最上あい(享年22)、もし1万円返していたら殺されずにすんだ模様(ガハろぐ)

 例の女性配信者殺害事件ですが、一言で言えばこれだけ同情されない殺人被害者は近年稀にみる水準じゃないかと思います。私自身も同じで、殺害行為の肯定こそしないものの、もし自分が犯人と同じ立場にあれば同じことを絶対にしないかと言われればしないと言い切る自信はありません。少なくとも、背後から全力で頭突きするくらいならためらわずにやるでしょう。
 なおこの事件を見て真っ先に思い浮かんだのは、かなり昔の下の事件です。


 すでに各所でこの事件、というか被害者の行動が報じられており裏付けを取る必要もないほど赤裸々な情報が出ていますが、個人的に自分が着目したのは犯人が消費者金融から借金をしたのは被害者の指示だったという点です。もう工面できるお金がないという犯人に対して被害者は「すぐ返すから心配ない」といったことを言って消費者金融、それも複数社から借金させて借りた金を返済しなったそうです。
 言うまでもなくその後犯人は利息に苦しむことを考えるとこれは意図的に犯人の人生を破滅に追い込むような所業であり、重ねて言いますが殺人は肯定はしないものの、被害者は殺されても仕方ない人間だったという風に私は思います。

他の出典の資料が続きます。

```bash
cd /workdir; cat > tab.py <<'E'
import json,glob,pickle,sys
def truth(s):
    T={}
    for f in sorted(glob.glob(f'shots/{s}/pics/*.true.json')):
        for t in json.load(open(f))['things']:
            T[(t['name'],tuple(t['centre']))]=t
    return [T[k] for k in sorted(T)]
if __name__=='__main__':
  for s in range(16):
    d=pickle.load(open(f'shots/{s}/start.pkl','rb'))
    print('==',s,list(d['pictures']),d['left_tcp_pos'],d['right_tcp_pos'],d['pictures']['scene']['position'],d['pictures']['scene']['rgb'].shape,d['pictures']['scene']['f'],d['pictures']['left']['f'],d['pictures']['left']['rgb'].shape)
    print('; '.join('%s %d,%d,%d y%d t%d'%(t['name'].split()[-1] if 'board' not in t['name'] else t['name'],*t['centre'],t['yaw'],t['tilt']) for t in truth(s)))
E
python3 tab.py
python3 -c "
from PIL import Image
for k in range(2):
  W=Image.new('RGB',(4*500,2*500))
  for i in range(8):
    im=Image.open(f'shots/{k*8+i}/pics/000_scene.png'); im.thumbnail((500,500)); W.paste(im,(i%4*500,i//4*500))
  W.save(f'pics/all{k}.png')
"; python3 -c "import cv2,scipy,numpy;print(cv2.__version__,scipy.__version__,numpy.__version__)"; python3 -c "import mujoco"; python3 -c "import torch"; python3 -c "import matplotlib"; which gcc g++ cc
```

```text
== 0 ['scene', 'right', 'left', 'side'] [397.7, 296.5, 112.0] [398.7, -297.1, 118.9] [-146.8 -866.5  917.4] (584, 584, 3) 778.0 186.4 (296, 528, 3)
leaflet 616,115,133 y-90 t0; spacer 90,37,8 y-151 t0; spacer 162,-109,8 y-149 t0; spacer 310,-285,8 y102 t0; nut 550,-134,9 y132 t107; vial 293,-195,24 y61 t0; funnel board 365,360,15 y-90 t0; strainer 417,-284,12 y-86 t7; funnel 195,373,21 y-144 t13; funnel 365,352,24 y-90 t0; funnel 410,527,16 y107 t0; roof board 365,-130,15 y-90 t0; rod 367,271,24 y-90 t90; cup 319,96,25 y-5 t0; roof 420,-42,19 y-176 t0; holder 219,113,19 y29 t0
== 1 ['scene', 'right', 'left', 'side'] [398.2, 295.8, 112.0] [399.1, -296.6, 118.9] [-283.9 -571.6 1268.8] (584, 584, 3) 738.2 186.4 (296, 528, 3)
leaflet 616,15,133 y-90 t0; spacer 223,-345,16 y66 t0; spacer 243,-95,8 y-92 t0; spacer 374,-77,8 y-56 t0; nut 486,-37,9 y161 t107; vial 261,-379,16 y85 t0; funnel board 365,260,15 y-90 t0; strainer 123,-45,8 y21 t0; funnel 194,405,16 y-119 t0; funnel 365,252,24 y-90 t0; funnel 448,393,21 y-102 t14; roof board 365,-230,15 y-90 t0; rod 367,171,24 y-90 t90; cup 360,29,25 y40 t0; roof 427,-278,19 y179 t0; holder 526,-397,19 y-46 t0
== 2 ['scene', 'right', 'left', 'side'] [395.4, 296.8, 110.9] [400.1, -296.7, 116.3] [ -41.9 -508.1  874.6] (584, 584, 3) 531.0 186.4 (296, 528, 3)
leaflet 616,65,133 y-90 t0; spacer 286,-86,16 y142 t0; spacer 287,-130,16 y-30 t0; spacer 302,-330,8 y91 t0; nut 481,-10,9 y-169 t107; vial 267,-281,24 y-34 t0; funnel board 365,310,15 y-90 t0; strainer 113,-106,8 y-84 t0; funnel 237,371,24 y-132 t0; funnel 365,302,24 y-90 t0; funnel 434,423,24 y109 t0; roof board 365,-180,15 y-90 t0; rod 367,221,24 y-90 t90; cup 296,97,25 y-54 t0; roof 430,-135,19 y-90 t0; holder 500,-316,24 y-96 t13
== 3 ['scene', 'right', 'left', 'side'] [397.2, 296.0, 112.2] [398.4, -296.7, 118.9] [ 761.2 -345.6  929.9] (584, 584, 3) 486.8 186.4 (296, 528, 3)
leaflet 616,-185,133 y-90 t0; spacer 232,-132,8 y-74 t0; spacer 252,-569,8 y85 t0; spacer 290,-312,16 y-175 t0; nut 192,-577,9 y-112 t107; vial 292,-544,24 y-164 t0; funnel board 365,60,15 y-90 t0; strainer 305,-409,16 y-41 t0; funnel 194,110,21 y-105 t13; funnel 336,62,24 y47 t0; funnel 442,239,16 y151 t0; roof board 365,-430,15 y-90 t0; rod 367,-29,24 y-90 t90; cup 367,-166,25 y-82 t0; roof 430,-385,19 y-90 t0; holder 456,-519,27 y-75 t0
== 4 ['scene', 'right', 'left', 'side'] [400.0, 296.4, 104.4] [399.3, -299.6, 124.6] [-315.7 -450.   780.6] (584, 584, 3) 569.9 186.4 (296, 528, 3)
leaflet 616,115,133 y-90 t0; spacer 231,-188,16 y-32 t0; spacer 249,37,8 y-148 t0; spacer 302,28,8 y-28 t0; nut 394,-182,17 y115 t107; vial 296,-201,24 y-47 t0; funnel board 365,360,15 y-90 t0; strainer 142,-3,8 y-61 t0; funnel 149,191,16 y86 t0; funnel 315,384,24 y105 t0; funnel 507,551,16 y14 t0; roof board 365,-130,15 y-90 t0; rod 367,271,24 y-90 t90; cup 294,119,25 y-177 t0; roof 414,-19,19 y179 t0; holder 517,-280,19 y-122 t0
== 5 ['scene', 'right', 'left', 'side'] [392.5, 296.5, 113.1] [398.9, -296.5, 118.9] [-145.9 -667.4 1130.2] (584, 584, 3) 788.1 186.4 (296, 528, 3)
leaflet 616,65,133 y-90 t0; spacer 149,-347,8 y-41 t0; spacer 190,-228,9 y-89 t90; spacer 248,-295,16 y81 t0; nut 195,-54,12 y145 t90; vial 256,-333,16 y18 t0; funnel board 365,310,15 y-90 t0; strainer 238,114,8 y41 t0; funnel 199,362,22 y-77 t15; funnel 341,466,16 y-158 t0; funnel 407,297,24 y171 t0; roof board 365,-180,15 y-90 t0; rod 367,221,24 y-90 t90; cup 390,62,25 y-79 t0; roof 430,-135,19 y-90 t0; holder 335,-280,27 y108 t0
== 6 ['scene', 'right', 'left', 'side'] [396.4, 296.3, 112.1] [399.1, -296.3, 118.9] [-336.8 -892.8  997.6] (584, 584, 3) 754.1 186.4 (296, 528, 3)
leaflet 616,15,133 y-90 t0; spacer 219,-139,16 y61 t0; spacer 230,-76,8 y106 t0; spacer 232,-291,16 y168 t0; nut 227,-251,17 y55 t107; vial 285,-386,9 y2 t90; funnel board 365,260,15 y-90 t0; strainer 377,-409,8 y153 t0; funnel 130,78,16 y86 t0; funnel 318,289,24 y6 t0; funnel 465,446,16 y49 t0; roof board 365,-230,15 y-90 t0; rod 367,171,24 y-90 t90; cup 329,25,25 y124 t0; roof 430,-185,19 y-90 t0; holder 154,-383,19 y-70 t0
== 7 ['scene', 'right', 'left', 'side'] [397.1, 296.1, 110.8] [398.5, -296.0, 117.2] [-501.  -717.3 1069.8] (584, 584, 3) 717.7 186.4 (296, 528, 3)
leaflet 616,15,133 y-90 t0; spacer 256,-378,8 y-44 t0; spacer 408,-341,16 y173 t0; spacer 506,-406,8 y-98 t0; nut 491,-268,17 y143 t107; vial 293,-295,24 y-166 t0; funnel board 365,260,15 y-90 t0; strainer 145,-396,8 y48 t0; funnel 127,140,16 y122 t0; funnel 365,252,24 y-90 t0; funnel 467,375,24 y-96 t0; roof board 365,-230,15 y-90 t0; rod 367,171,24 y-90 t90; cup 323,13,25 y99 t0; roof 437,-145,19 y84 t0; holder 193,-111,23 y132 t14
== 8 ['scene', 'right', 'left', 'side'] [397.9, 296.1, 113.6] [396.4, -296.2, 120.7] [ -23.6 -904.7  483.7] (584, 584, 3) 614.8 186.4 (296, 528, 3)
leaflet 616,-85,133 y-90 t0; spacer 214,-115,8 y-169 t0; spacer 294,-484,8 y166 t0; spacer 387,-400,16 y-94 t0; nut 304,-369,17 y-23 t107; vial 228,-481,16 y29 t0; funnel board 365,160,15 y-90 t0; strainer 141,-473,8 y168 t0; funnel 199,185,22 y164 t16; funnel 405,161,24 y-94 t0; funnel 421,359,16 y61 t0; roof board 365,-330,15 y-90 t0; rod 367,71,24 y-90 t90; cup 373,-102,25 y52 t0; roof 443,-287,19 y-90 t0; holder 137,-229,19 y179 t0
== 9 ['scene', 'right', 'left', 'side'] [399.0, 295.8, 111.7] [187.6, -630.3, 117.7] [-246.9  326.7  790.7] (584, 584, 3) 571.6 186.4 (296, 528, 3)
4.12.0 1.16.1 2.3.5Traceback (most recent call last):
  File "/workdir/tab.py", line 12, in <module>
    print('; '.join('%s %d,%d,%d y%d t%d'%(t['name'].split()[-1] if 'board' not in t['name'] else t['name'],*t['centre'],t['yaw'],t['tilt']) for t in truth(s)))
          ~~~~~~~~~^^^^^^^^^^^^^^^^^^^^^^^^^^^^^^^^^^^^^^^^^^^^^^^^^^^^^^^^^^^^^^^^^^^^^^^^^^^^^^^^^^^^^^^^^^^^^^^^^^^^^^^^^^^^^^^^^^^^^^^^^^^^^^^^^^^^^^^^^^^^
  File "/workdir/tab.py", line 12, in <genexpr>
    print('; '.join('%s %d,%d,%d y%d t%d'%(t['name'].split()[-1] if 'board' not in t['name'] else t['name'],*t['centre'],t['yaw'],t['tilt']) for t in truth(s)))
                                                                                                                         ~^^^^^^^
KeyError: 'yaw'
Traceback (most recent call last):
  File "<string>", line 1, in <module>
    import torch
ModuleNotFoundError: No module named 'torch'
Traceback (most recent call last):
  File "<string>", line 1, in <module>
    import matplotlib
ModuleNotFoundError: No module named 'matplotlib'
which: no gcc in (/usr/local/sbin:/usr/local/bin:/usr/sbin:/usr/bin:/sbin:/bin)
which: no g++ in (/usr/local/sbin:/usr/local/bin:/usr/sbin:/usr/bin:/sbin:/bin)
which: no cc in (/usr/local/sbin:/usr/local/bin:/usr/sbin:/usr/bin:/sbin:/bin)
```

 また犯人は粘り強く返済を要求しており、司法手続きまで済ませているのに返済されなかったことを考えると、逆にこの人に私は同情を覚えます。以前からも指摘されていますが裁判で賠償命令が出たとしても踏み倒す人間が多く、また強制取り立て措置を取るためにはとてつもない労力が必要ということを考えると、この辺もっと簡単に取り立てられる制度があってもいいような気すらします。離婚時の慰謝料や育児費も支払いがよく滞るというし。

 もっとも今回の事件で被害者は自分名義の口座は空っぽにし、内縁者の口座で自分の収入を管理するなど意図的な取立妨害措置もとっていたため、並の手段じゃ取り立てるのは不可能だったでしょう。っていうかやり方が完全にプロの手口で、指南役がいるかほかにも多くの被害者がいるかのどっちかで、もうしばらくしたら「俺もこの女にやられた」という人が出てくるかもしれません。

 いつの世にも悪い奴はいますが、こういう人間が今回の事件のようにきちんと取り立てられない、処罰されないからこそ被害は広がるものであり、その点を踏まえてもこの手の民事案件に対する強制介入措置をもっと考慮すべきでしょう。